Пришлось его снова пихнуть, чтоб не спал.


Тогда он с грохотом спрыгнул со стола, отыскал свечку, зажег её и поставил в аквариум. Получилась огромная лампа. Затем снова сделал несколько глотков и передал бутылку мне.


В этот момент вернулся Амелин с фонариком и хотел погасить свечу, но Герасимов попросил оставить, потому что иначе боится сойти с ума. Ему уже один раз показалось, что он лежит в морге.


И пока Амелин рассказывал, что он проверил оба тоннеля, и можно попробовать в одном месте разобрать кусок стены, потому что там сильно дует и камни шатаются, словно там когда-то была дыра, Герасимов благополучно отрубился и даже захрапел.


Мне же, наконец, стало значительно легче. В желудке потеплело, руки и ноги согрелись, и, хотя мрачные тени никуда не исчезли, безотчетный страх съёжился и отступил.


Амелин хотел было идти обратно разбирать тоннель, потому что это «надолго», но я так умоляла его никуда не уходить и разговаривать со мной, что, в конце концов, он сдался.


— Хорошо. Я останусь, но при одном условии, — забравшись к нам на бильярдный стол, он сел по-турецки.

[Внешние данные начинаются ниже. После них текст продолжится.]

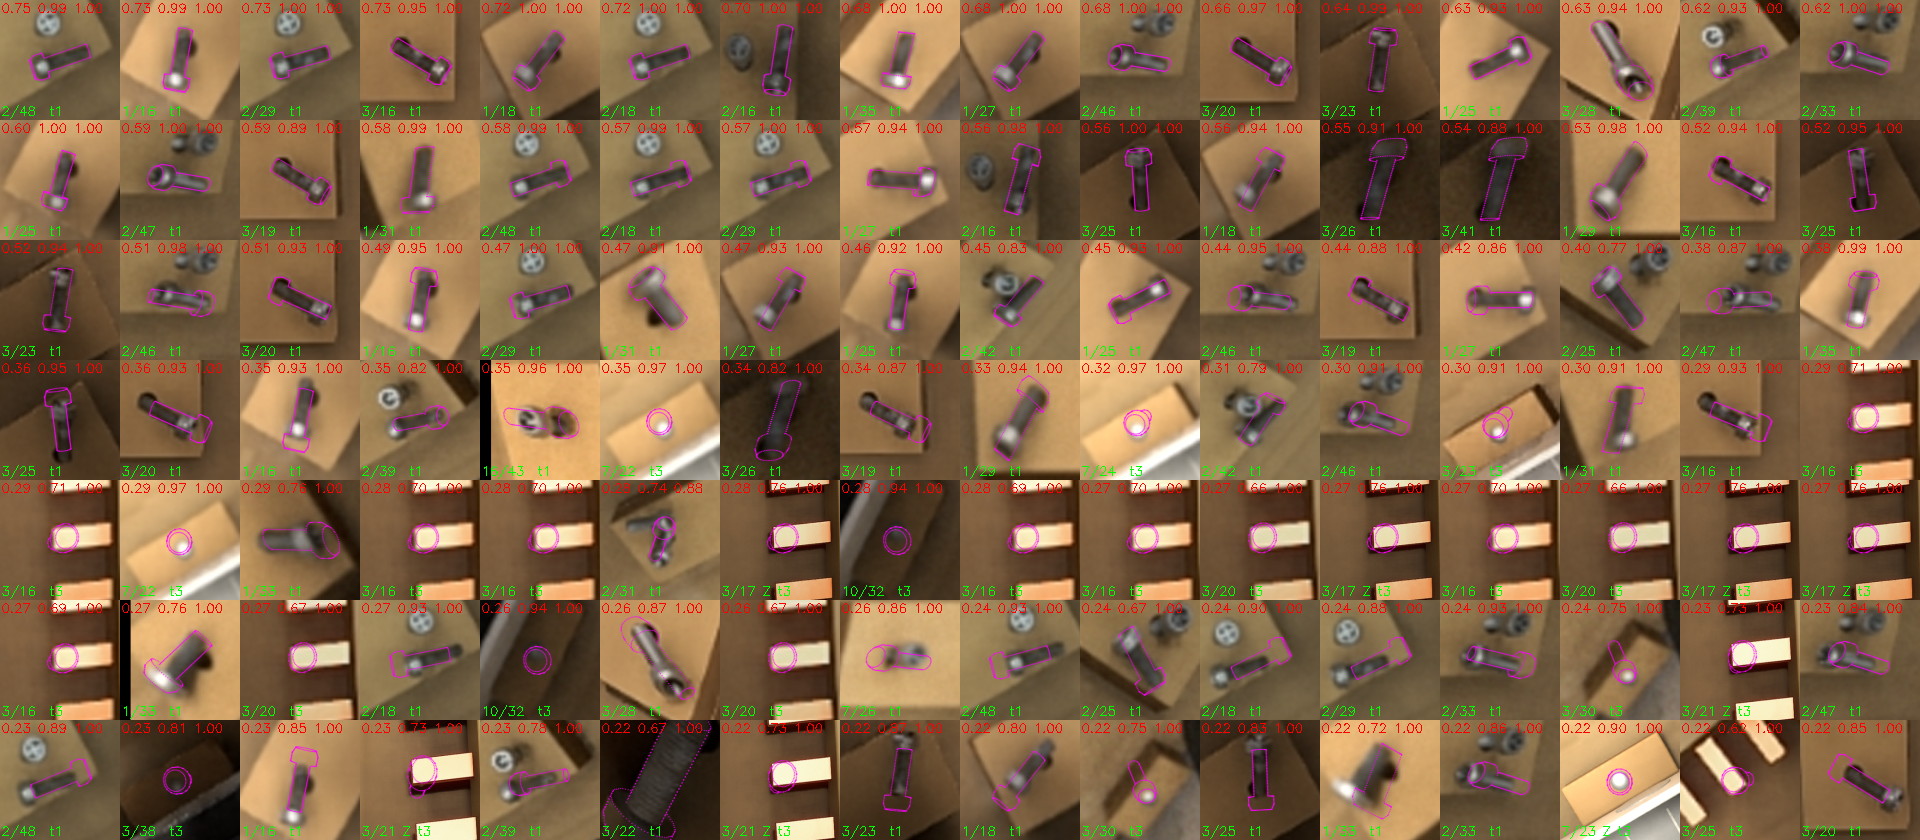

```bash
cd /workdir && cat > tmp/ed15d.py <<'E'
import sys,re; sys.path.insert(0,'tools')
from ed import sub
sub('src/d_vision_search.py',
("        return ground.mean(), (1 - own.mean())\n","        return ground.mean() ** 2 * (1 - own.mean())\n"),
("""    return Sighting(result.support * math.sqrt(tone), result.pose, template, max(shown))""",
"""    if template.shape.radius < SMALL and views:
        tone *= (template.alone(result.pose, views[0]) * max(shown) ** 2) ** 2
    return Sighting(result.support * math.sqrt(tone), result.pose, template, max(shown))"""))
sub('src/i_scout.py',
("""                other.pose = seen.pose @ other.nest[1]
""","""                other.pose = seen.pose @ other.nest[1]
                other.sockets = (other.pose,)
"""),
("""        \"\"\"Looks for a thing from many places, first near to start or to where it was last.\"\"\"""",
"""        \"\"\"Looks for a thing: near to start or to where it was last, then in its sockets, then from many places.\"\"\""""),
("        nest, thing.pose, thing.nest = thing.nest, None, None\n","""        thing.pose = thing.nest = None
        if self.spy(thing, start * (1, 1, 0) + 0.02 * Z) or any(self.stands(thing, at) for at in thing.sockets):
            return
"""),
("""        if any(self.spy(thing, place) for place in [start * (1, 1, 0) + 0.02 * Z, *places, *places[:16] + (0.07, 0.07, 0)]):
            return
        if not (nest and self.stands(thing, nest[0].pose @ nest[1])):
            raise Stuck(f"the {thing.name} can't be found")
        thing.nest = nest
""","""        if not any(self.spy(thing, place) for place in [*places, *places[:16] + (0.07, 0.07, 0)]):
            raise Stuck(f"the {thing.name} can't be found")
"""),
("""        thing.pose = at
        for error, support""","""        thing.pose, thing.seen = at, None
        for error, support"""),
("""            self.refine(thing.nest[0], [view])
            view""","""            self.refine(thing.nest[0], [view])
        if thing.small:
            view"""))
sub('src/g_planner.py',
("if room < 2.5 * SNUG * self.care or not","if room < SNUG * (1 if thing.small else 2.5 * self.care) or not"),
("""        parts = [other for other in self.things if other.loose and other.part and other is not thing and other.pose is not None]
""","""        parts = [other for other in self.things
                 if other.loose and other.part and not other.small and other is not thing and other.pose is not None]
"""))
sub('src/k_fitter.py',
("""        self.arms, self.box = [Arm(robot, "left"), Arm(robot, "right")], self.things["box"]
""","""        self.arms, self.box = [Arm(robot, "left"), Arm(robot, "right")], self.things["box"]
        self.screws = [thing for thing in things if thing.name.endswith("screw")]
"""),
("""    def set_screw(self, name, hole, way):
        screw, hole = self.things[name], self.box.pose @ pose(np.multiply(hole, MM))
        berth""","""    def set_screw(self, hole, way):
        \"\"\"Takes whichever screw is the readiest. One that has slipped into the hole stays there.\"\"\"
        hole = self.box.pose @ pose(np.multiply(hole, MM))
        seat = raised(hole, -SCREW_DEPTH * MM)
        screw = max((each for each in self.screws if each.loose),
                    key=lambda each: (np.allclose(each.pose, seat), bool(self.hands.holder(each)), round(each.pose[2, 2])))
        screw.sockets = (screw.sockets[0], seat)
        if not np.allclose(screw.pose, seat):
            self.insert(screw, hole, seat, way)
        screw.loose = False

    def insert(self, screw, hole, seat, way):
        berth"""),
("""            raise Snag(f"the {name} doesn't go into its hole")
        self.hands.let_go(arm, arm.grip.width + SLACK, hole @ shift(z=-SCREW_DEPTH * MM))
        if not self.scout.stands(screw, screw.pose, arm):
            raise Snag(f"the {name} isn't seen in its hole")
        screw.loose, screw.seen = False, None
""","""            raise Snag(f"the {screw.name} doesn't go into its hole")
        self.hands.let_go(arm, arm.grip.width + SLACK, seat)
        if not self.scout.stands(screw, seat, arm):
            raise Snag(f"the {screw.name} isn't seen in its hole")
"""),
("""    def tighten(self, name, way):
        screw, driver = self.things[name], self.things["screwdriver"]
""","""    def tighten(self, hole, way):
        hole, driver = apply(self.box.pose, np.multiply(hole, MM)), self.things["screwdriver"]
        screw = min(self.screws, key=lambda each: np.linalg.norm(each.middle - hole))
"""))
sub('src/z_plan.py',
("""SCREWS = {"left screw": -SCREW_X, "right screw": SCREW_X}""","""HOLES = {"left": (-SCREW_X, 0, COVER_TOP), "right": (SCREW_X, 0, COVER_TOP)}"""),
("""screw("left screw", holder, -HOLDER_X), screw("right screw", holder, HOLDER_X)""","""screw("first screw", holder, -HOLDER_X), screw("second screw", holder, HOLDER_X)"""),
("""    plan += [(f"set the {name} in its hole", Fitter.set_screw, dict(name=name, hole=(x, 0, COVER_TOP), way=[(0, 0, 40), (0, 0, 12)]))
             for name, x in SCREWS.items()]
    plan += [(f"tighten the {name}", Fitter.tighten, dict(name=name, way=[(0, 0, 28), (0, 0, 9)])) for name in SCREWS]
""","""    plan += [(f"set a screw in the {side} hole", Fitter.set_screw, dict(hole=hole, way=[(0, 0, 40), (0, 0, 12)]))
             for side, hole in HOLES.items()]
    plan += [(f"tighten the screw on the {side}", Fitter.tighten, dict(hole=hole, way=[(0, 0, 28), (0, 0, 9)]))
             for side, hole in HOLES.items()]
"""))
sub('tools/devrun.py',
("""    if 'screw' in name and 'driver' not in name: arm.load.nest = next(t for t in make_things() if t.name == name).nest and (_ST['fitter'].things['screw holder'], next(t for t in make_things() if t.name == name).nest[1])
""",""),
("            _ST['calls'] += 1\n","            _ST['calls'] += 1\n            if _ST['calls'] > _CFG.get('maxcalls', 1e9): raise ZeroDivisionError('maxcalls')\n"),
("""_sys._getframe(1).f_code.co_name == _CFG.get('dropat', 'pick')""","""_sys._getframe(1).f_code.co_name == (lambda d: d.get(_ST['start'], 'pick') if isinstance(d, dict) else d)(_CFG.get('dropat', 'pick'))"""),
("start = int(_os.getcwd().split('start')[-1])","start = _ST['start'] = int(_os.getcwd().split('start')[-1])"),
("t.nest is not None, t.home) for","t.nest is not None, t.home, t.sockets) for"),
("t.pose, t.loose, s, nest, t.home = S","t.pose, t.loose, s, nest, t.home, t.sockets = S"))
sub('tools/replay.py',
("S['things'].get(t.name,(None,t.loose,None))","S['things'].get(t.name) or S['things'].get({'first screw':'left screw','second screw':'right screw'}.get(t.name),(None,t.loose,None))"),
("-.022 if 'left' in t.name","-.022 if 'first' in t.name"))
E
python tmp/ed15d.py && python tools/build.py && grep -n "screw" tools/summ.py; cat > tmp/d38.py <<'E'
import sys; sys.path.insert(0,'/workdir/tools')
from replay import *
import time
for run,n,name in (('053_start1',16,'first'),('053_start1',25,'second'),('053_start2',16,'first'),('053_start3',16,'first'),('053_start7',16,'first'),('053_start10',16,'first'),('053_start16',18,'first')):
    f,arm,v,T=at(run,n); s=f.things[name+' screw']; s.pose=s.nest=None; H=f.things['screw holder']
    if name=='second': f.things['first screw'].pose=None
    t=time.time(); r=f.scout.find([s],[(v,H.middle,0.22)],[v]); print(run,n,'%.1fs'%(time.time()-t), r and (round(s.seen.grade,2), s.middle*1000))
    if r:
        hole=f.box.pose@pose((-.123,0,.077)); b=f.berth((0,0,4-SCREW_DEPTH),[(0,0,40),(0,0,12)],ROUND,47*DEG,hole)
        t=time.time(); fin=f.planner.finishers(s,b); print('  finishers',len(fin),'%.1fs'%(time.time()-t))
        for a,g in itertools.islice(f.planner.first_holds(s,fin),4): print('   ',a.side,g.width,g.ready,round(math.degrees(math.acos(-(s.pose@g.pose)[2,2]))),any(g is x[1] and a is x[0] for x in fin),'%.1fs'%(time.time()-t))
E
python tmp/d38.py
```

— Давай, — смело и немного с вызовом сказала я, вино явно прибавило мне бодрости.


— Ты мне расскажешь, почему на самом деле боишься темноты. Не что-то абстрактное, как тогда, а реальное. Что-то, что до сих пор не дает тебе покоя.


Я немного подумала, сделала ещё один глоток, тоже села по-турецки и сказала:


— О» кей. Только это тайна. Я про неё ещё никому не рассказывала, и поэтому ты должен пообещать, что не станешь над этим шутить и слушать будешь внимательно, не перебивая.


— Конечно, не сомневайся. Какие тут могут быть шутки? — и он сразу так улыбнулся, будто уже приготовился острить.


— Тогда не расскажу.


— Нет, Тоня, я, правда, клянусь. Можешь не сомневаться. Ты же теперь знаешь, как я умею слово держать.


— Ну, ладно, — удивительно, что я так легко согласилась рассказать самую жуткую в мире тайну. Более того, очень сильно хотела её рассказать, даже несмотря на то, что мысли и слова немного путались. — Короче, не помню, сколько мне было лет, совсем мало, возможно, четыре или пять.


Помню только, что со мной обычно сидела моя первая няня — Алёна Ивановна, пожилая такая тётенька, хорошо её помню, сутулая сильно, почти горбатая, потому что спина больная была.